Accepting there’s nothing I can do to change a bad situation frustrates me to no end. I usually try to hammer away at every possible option, analyzing the situation to death.
But not every situation has a remedy; sometimes crappy things happen and we just have to deal with the curveballs life throws at us.
As I work on my anxiety issues and overcoming perfectionist tendencies, I’m learning how to deal better with stress, and a big part of that is trying to remember not to “catastrophize” things big or small when problem-solving.
Today’s example has nothing to do directly with disordered eating; it has to do with work. But it’s relevant to my blog messaging so … away we go!
Though I’m the PR manager at a digital advertising agency and the agency is my “client,” if you will, I also play the role of account executive to a local non-profit client that is near and dear to our agency’s heart.
And since we’re purely an interactive agency, we don’t do print work for our clients anymore … except for this one pro-bono client.
That said, we’re introducing a new, year-long campaign this summer, and we were going to start it in the form of a newspaper insert that would be sent to 62,000 homes in the region and cost several thousand dollars out of the non-profit’s (minimal) budget and uploaded to the non-profit’s Web site.
The creative was beautiful, the copy compelling … The client loved it, my boss loved it. We were super-excited to see it come to fruition.
Then first-thing at work yesterday I found out that the newspaper used an OLD file that had a bunch of typos on it, instead of the NEW file my colleague sent the paper last week!
The paper’s rep had assured my colleague they’d destroy the old one (not just replace the file) and clearly, they didn’t. They also tried to shift the blame to us, which sucked even more, as we knew we’d done nothing wrong.
Upon hearing this, my stomach fell to the floor.
1) I’d have to tell my boss what happened, and even though it wasn’t directly my fault, I am the account executive for this client and she sits on the board of said client … so I’d need to accept being the fall gal.
2) I knew the marketing director of the non-profit would be pissed and devastated, as this was the first time anyone would see the new campaign but also because he’d have to take the heat from everyone under the sun who would call him pointing out errors, which made our work look amateurish at best and lazy at worst.
In reality, we had put painstaking effort into that finished product, and the newspaper messed up, plain and simple.
At first I was really upset. But then I remembered no one has been hurt, no one has died … it’s not the end of the world.

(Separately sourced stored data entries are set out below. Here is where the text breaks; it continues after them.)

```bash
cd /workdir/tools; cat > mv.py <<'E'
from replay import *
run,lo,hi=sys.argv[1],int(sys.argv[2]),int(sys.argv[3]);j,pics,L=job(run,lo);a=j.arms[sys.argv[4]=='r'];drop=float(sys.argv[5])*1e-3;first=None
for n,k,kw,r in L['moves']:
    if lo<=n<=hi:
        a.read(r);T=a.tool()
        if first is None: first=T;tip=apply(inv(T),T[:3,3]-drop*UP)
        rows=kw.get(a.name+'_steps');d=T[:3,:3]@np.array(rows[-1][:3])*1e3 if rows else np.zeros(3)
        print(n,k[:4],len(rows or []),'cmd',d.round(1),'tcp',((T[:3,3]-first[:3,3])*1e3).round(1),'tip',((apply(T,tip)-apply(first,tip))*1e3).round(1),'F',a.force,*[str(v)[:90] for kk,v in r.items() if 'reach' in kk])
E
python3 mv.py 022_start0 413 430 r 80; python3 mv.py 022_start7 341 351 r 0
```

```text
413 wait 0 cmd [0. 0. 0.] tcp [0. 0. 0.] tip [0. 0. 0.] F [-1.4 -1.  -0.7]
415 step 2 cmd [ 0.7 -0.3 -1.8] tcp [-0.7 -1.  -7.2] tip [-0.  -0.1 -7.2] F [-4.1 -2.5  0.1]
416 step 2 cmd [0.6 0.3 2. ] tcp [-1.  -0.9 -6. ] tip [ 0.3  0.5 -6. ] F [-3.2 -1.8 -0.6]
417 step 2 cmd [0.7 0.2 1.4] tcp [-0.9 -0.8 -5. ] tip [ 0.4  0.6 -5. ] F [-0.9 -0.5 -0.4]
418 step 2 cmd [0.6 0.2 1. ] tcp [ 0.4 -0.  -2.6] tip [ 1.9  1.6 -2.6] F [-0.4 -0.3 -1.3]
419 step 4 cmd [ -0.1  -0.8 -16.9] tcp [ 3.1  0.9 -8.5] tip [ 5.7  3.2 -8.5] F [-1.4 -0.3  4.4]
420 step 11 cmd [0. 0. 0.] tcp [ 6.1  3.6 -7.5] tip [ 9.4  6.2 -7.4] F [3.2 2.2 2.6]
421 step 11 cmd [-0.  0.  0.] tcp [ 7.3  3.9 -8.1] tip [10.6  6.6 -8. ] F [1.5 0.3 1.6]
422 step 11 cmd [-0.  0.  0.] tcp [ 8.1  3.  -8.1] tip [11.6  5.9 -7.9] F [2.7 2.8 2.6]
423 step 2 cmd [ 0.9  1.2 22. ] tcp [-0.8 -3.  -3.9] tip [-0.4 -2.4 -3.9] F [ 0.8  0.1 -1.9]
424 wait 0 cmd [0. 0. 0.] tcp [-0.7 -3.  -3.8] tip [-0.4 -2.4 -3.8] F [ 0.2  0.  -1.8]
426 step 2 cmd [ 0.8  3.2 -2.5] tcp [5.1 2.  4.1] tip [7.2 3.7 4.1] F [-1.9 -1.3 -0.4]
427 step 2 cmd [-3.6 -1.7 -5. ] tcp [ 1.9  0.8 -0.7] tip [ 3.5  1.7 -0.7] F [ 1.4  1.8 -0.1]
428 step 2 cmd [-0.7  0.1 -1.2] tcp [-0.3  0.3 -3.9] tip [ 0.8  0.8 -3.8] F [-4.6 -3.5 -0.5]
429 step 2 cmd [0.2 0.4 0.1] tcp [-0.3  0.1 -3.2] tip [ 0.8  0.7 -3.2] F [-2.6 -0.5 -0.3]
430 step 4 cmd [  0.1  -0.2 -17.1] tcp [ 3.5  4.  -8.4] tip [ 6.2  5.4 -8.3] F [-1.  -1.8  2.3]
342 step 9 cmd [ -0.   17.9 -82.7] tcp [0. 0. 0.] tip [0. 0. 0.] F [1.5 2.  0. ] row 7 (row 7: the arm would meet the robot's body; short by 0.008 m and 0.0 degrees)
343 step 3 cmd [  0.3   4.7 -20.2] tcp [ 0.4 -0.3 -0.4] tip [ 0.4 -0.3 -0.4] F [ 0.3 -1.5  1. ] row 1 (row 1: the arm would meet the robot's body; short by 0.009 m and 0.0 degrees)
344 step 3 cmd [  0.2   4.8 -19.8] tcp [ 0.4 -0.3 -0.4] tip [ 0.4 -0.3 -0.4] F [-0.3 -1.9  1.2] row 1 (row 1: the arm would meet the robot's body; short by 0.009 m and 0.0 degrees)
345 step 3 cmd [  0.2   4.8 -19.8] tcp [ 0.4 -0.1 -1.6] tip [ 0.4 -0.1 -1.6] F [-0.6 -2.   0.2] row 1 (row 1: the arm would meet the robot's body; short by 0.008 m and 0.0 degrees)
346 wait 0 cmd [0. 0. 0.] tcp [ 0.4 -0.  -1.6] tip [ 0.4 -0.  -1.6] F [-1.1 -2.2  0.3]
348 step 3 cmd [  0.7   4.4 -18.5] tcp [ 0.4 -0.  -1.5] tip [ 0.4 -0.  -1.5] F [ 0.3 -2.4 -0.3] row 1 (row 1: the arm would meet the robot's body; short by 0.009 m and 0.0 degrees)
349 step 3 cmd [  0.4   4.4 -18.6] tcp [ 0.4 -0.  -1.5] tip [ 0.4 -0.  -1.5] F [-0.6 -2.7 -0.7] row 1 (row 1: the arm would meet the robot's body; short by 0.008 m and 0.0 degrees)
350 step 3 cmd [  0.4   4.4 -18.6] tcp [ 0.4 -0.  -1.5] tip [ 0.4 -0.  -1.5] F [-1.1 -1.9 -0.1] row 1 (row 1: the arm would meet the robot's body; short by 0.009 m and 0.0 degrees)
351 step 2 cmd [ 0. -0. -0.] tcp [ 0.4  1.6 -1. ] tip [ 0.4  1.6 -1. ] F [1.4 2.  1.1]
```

I tried not to “catastrophize” –something Dr. G. and I talked about in therapy. I tend to make big deals out of everything … drama queen to the tenth degree. But stressing about it wouldn’t solve anything. What’s done is done, it is what it is.
I hated the idea of owning up to something we didn’t do … but knew I needed to talk to my boss. Fortunately, she was not too upset; after years in the industry she knows these things happen and knew it wasn’t our fault.
The thing is, while we can make a change to a Web site’s content or an online media unit quickly for a client, once something is done in print, it’s a done deal (save for a reprint). There is no “going back” on a moment’s notice like there is in the digital world.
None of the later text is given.